Lindsay’s surgery lasted 5-1/2 hours. Kevin’s seemed to take longer than expected, and Lindsay began to worry.
“There was a very real possibility he would die on the table,” she said.
“The power of prayer – it’s so true,” said Kevin. “I look at life differently now. And none of us know how long we have left to live.
“What the Good Lord taught me: You don’t ever know who is going to be the person that saves your life. And here this person is right outside of my office…. You don’t ever know.”
In addition to spiritual moments, there were humorous ones.
Leading up to the surgery, “He would come in in the morning and say, ‘Are you taking care of my kidney?’” Lindsay said.
“After the surgery, he would come into work and I’d say, ‘Are you taking care of my kidney?’”
Recchie – a native of Ohio – also asks Howell occasionally whether he’s started rooting for the Ohio State Buckeyes yet. (That hasn’t happened.)
But well beyond athletic rivalries, both rave about the quality of care they received.
“The doctors and the care we received at UNC Chapel Hill were phenomenal,” said Howell, now the Senior Vice President of External Affairs for the UNC system. “Both of us are living proof of that.”
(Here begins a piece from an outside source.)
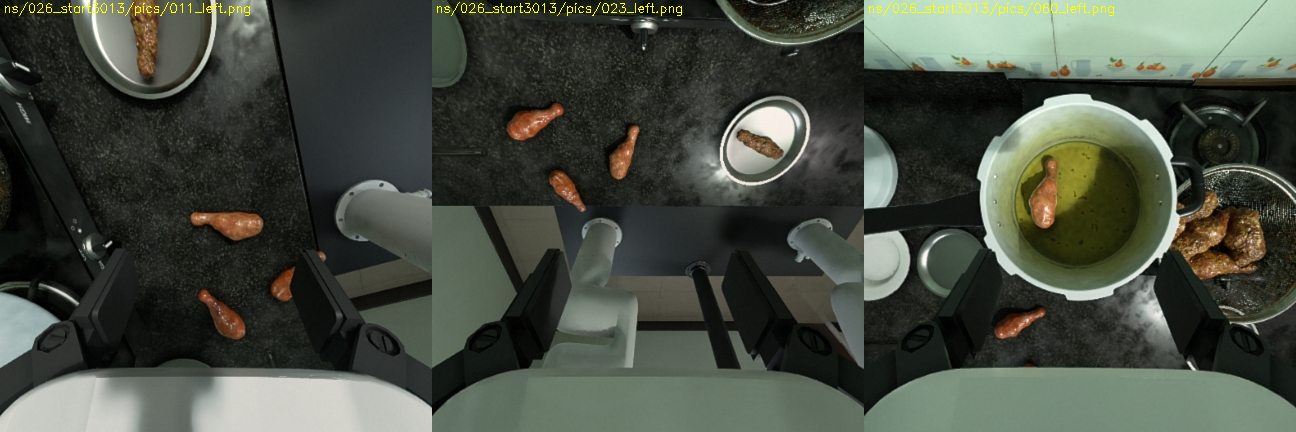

Howell, NC State’s first black student body president as an undergraduate, was dedicated to his university before his transplant. But that devotion is even deeper now.
“It’s family – everybody here is family. I witnessed that more during my sickness than ever before,” he said. “It’s been remarkable. Some things that happen to you I think are just planted in your heart forever.
“What Lindsay gave me was a gift … a gift I never expected to receive but I’m forever grateful for,” he said. “Because of the gift, I can look forward.”
ON TUESDAY, Lindsay Recchie received the Governor’s Award for Excellence – the highest award a state employee can receive.
“Now this is sacrifice,” declared Gov. Pat McCrory. “She donated a kidney to her fellow employee. Her bravery and selflessness are an inspiration to everyone who works with her.”
Lindsay and Kevin ask others to consider donating organs to people in desperate circumstances.
“We want them to think about it the next time they hear someone needs help,” she said. Physically, she said, “I feel no different.”
Dr. Falk agrees.
“There are just not enough kidneys,” he said. “It’s the best gift you can give, by far and away.”